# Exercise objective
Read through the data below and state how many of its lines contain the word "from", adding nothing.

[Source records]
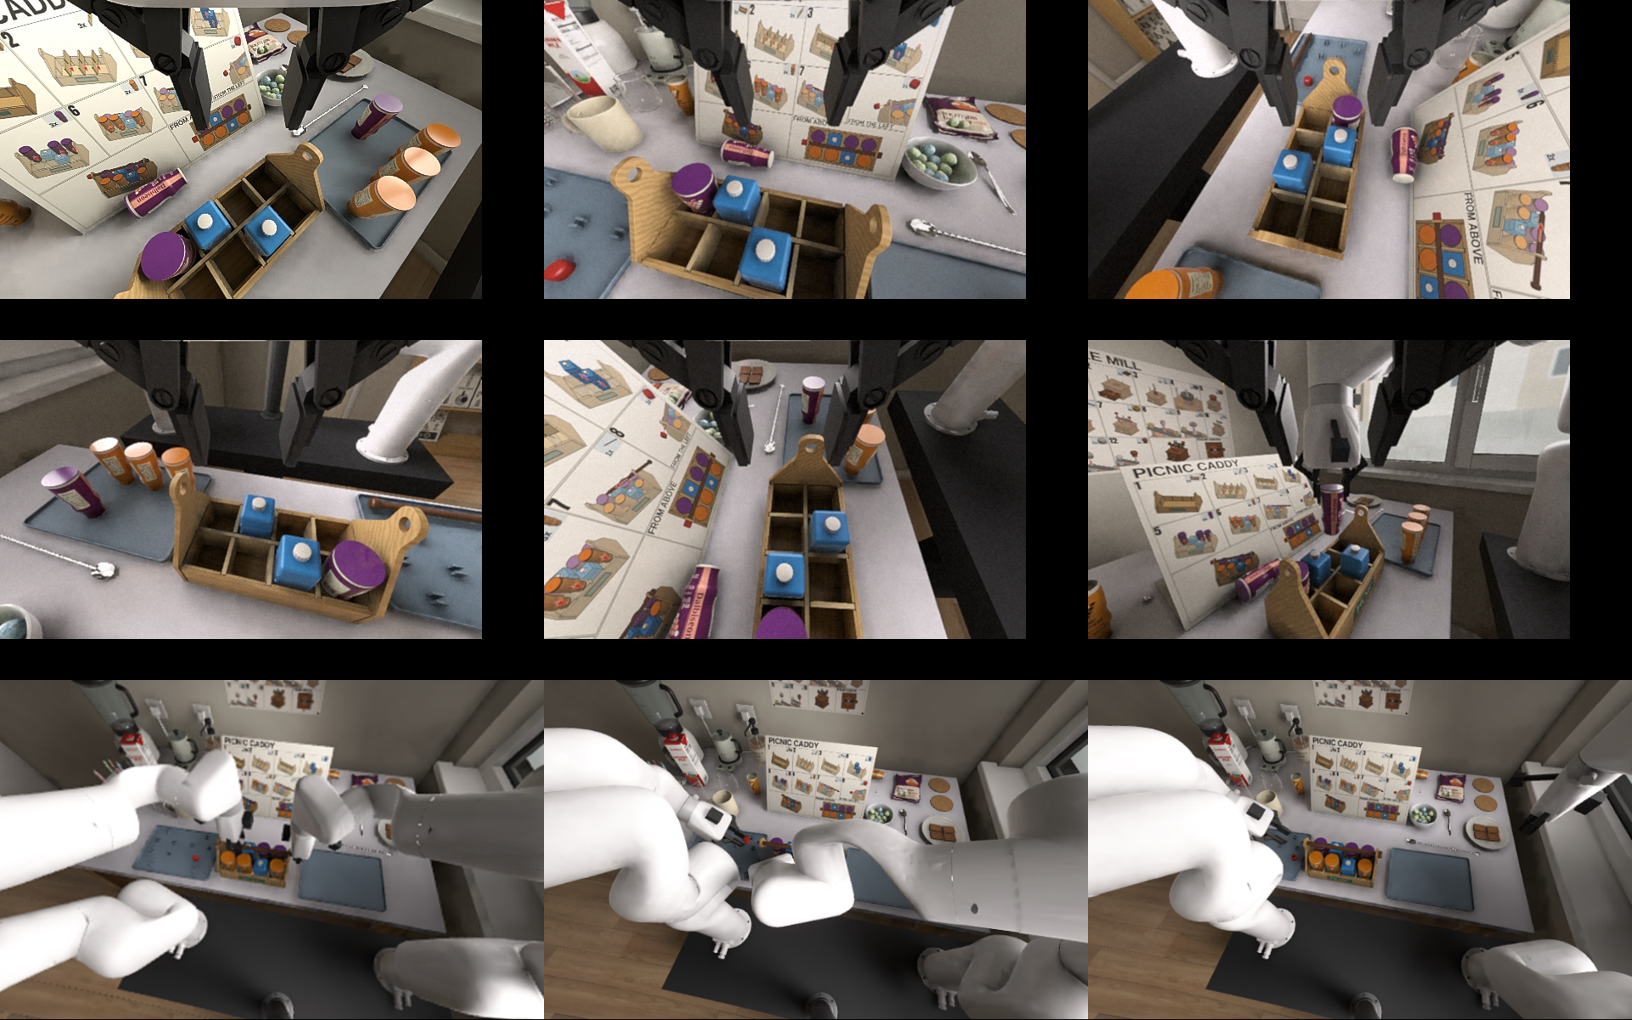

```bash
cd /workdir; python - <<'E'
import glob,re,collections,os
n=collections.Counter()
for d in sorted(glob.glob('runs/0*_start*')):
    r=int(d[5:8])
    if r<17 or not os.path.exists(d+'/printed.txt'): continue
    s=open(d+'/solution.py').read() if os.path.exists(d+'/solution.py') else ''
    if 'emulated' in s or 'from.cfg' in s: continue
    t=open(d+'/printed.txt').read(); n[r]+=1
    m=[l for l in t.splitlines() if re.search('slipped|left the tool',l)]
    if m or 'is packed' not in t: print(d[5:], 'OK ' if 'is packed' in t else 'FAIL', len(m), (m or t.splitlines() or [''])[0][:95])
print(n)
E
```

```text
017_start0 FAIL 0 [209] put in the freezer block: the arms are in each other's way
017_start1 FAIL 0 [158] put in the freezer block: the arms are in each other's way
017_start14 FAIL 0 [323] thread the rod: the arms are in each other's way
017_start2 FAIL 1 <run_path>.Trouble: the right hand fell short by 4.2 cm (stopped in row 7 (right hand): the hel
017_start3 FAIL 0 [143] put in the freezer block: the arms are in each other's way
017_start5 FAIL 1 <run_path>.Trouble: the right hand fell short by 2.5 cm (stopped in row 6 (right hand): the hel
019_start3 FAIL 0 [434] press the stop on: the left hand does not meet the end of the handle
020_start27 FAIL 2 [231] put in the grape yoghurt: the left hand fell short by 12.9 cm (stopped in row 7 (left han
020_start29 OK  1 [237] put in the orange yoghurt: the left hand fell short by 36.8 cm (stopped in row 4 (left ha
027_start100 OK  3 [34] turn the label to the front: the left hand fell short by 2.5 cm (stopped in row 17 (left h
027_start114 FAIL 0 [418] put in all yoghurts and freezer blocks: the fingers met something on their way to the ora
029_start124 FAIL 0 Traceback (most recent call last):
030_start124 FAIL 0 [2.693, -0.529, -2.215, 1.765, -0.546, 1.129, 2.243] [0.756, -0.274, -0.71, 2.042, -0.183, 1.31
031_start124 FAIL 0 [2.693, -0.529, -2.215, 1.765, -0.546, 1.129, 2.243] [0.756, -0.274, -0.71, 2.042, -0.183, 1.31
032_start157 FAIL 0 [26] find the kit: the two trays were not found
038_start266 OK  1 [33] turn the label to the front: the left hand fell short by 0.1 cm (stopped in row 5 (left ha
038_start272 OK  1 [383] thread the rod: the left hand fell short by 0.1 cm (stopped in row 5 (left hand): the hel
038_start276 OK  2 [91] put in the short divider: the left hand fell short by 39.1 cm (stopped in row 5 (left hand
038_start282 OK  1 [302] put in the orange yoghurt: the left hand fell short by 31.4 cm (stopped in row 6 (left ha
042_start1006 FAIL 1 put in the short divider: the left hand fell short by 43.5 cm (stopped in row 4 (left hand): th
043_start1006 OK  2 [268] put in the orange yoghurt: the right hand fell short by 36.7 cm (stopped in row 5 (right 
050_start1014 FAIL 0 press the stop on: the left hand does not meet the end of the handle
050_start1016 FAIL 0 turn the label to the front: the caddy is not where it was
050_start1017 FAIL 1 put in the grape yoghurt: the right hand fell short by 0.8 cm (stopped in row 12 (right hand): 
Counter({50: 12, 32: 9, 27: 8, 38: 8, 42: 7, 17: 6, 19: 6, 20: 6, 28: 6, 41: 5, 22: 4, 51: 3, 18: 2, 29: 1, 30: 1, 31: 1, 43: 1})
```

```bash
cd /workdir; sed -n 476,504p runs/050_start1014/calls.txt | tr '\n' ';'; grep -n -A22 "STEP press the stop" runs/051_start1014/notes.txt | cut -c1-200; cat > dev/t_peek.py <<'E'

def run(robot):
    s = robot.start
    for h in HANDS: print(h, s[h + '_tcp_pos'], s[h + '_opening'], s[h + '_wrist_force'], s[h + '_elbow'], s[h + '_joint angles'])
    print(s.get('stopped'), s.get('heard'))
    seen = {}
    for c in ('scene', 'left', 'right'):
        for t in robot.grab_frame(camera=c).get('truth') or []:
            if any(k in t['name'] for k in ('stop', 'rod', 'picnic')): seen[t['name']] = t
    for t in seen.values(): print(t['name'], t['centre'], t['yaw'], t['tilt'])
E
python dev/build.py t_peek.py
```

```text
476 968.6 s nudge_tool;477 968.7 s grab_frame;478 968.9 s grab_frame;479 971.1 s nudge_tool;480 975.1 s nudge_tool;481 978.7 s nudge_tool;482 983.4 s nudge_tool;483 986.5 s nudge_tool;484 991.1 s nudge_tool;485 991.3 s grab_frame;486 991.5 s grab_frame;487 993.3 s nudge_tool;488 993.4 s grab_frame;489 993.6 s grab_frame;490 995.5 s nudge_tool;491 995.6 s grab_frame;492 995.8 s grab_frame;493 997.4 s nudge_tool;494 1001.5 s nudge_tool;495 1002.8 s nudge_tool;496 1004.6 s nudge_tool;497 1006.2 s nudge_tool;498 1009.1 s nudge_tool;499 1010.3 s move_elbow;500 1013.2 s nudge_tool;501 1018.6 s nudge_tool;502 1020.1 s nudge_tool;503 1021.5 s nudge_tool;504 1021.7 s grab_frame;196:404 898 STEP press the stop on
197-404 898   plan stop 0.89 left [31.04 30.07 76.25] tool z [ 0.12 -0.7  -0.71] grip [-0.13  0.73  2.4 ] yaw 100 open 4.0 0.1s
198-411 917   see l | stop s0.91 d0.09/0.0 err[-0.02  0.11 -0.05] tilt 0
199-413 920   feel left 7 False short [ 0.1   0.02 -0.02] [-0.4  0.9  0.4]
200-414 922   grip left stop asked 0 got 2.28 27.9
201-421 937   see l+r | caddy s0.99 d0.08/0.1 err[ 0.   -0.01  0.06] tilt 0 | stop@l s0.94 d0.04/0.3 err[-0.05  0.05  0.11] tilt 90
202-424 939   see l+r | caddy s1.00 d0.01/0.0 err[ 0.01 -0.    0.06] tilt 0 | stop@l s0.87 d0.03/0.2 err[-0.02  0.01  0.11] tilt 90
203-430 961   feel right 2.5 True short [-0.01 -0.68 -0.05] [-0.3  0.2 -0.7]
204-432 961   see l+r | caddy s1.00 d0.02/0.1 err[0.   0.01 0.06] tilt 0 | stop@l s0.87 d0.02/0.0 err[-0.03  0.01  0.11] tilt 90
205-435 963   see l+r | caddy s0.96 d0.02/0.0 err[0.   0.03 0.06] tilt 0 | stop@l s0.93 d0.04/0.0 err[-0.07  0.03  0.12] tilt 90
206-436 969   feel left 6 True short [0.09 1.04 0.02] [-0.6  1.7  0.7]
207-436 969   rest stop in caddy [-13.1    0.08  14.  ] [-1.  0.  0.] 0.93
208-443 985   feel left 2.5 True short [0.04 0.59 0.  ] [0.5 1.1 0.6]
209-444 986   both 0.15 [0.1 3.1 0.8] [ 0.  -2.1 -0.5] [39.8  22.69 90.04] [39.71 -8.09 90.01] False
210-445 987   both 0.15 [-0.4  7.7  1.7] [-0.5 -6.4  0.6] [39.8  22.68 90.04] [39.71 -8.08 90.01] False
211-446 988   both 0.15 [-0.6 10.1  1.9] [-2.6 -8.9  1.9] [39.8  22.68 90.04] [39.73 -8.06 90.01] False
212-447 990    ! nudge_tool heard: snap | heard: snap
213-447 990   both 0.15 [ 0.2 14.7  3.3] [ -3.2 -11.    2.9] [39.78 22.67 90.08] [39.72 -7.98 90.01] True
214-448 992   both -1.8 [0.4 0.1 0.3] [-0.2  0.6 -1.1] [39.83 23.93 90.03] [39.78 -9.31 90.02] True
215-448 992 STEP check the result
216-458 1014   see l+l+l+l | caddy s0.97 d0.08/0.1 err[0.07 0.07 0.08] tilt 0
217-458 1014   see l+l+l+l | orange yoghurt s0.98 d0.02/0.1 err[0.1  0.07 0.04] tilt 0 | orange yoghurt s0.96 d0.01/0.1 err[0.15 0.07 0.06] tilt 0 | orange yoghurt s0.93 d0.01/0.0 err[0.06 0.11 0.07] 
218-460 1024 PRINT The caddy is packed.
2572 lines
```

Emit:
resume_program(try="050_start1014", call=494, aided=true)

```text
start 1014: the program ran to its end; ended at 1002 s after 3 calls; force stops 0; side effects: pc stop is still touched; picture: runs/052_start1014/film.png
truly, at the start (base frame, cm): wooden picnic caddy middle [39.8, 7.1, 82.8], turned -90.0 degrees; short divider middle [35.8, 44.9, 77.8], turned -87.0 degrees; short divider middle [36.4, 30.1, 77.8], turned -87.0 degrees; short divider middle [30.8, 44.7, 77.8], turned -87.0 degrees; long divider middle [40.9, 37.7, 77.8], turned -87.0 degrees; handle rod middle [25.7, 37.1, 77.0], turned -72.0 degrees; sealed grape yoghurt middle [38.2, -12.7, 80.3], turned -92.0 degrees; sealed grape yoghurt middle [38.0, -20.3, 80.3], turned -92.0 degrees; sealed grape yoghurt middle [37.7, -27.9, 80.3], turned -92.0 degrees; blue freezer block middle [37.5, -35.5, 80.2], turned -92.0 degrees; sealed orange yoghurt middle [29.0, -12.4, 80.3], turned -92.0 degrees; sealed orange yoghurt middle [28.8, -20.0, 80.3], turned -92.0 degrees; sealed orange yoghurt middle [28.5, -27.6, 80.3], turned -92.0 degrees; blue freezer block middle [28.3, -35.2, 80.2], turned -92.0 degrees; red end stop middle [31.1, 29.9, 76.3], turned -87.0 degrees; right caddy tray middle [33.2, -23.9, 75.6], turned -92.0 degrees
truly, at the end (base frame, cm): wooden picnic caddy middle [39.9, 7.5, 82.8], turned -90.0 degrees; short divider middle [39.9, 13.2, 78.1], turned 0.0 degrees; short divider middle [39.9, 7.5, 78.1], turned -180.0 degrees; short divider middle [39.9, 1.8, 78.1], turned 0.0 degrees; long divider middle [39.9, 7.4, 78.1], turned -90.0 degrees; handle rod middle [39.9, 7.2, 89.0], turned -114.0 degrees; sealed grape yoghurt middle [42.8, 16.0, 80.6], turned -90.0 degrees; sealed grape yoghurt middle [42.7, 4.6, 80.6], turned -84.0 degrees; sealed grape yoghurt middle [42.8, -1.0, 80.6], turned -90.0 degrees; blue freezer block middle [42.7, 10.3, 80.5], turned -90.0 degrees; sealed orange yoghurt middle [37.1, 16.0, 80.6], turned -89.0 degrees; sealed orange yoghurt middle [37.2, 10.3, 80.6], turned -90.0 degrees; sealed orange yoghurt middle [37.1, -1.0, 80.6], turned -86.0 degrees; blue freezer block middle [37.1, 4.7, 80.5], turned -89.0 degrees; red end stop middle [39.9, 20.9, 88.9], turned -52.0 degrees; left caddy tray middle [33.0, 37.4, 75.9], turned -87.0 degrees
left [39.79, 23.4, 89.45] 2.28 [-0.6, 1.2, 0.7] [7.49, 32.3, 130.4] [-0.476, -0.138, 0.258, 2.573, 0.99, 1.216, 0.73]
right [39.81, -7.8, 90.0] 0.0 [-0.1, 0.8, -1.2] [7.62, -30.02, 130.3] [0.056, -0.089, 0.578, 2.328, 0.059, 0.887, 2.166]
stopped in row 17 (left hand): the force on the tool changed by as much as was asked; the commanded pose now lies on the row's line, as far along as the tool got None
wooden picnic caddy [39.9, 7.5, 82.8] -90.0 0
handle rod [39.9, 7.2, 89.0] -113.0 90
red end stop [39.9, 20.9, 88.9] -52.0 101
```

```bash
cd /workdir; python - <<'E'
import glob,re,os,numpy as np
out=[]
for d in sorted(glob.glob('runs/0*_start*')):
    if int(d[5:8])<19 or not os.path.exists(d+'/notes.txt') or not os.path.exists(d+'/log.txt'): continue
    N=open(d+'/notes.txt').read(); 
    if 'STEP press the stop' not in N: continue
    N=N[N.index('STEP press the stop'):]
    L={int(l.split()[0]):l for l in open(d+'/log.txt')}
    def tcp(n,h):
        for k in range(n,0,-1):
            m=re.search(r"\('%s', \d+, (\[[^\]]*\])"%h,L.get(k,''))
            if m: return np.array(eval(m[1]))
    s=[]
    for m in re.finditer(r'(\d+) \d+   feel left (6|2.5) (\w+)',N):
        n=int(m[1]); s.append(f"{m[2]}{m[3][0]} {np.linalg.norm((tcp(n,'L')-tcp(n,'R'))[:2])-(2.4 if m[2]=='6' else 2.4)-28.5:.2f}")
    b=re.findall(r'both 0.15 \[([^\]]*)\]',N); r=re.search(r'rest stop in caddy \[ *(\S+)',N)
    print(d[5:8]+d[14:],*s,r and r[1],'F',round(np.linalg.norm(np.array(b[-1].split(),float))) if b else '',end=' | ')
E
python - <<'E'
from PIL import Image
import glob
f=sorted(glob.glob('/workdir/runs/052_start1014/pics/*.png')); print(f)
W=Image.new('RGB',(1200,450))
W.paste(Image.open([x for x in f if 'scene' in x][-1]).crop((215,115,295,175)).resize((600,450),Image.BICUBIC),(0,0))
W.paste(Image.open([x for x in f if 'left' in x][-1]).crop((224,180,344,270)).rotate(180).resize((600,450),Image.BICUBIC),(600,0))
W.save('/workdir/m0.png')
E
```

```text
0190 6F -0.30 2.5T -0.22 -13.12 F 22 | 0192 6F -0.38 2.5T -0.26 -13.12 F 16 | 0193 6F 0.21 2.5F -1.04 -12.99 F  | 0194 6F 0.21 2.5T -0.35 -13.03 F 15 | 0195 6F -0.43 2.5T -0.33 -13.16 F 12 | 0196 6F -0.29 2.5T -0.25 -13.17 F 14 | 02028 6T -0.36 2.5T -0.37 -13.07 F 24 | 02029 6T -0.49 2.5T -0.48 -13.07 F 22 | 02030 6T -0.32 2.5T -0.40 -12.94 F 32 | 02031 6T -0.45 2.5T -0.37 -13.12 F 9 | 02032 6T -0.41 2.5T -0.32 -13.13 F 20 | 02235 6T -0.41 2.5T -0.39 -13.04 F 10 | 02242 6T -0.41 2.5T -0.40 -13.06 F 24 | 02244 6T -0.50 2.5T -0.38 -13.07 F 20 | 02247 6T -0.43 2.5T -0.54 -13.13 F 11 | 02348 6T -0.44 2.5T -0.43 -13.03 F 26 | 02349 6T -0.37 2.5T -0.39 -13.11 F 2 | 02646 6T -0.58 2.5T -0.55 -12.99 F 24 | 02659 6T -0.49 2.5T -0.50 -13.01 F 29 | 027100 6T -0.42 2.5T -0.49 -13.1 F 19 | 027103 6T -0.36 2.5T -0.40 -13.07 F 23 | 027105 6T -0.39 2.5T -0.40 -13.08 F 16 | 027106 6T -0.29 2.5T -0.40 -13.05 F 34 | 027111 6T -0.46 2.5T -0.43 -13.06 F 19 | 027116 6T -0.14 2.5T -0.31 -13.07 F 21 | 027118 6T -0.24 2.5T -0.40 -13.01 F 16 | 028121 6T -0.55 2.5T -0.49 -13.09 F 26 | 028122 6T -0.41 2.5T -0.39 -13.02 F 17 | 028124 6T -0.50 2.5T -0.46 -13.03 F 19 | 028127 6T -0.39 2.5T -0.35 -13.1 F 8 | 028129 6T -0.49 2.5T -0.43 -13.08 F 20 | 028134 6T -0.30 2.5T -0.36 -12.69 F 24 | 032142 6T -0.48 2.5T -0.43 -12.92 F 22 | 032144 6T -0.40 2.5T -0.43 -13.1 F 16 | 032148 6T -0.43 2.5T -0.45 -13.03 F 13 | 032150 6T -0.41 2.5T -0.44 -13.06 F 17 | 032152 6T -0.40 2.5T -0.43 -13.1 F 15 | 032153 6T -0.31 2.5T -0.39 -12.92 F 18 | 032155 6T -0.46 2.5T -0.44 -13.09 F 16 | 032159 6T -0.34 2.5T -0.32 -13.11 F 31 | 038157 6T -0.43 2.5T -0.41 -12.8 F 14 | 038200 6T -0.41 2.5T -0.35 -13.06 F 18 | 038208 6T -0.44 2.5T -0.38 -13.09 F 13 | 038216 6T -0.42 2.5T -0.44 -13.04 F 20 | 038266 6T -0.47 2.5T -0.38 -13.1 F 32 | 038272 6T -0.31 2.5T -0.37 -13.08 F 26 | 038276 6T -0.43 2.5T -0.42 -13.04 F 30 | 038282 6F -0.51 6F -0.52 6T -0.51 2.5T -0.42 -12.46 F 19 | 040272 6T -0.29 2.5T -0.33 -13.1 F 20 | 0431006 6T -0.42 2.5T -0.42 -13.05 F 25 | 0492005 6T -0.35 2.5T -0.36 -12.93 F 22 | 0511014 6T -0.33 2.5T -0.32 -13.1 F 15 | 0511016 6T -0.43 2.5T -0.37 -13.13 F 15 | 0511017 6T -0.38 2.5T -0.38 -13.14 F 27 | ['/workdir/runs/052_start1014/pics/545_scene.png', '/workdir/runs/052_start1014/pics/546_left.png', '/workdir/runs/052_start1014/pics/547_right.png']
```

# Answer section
2